At first glance, dream-hard idealism is not only the subject of this film, but also the production value, with its annoyingly smooth cinematography and perfectly constructed characters.  Under normal circumstances this would be a compliment, but in this film I am convinced it is a weakness.  Small choices are successful in this film (like the crab character or post-life saving bonds that occur), but choices of a large, sweeping variety (say it with me, sin-uh-ma-TOG-rafi) feel pre-programed and punched in, the way a Hollywood film does when it doesn’t have time to hire creative thinkers but wants a finished look.  In a filmic portrait of the man who proved that Polynesia was settled from the East by Peruvians, rather than the West by Asians.  This distinction was a laughable idea before being proved by Thor Heyerdahl in 1947 when he sailed, using a handmade balsa raft, 4,300 miles from Peru to Polynesia, in order to back up his previous 10 years of research and become published.  
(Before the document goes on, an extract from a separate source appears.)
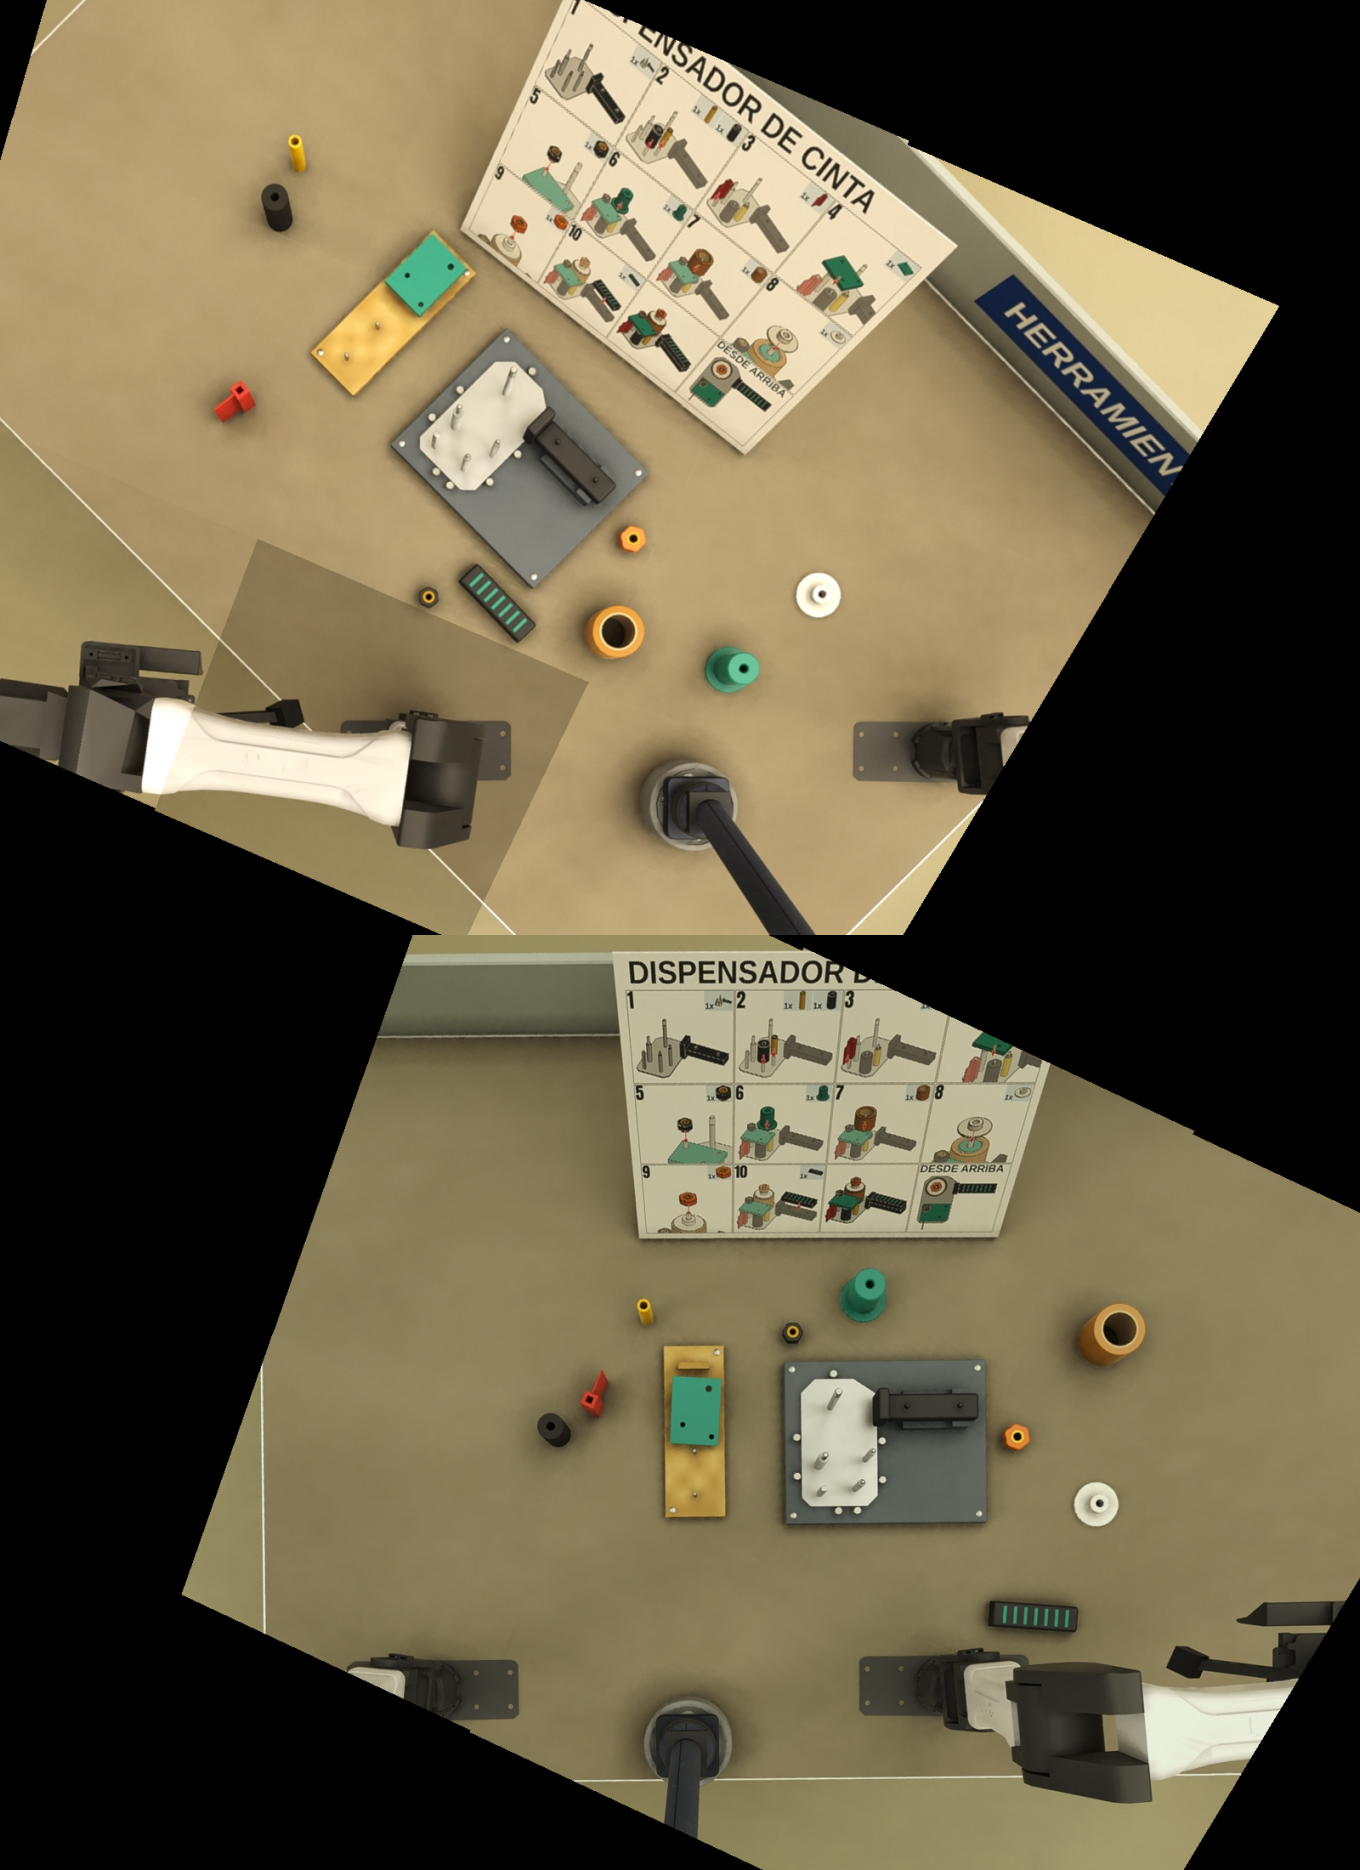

Directors Joachim Rønning, Espen Sandberg, and Director of Cinematography Geir Hartly Andreassen have assembled a picture that even in its darkest moments resembles a fantasy, rather than a historical, voyage.  The effortlessness with which the camera glides around the subjects in this film absolutely distracts from the films content, as we are kept safe in our seats, without a real threat of any kind breaching the fourth wall and getting its feet wet with our attention.  No, this film is far more like a ride at Disneyland than a heroic portrayal of a dangerous journey at sea with only hope as a guide.  Even in the heights of the film, we still know how the story will end.  Midpoint (or later, timing is strange) in the film, we feel the tension mount, and we witness some ‘Survivo’r-esque behavior as mates begin to doubt each other.  The sharks and the blood help to get our heart rates going for a second.  However, this sliver of tension barely succeeds in gripping our full attention because all too quickly, it is released.  Followed by a relieving success by calculating that finally, after a bit of bad navigating, they are are on the right track, we are saved from even approaching tension for the rest of the entire film.

This film is not, I repeat, IS NOT about an expedition at sea.  Don’t let the visuals fool you.  If it was, we would have some feeling of exhaustion at the end of the film, some sense of what it means to be a labored sea-men living through the fight for their lives.  We would have a sense of adventure on our breath.  We couldn’t, however, be further from those feelings.  This film is actually about being right, about correcting history’s assumptions and living in the light of that discovery.  Unfortunately for us, we know nothing about the character except that he is stubbornly attached to his theory, and that he doesn’t know how to swim.  If anything about this film attempted to portray a more humanistic hero, we might actually have joined in the satisfaction with him.  Instead, even as the outro rolls, with its re-enacted 8mm film shots of the characters dancing in Polynesia (supposedly based on real footage, would have loved to see that) we have a sense that we aren’t sure if this story really happened, or fi the director just would love us to believe so.  As far as the way in which it took place, the verdict is still out on that one.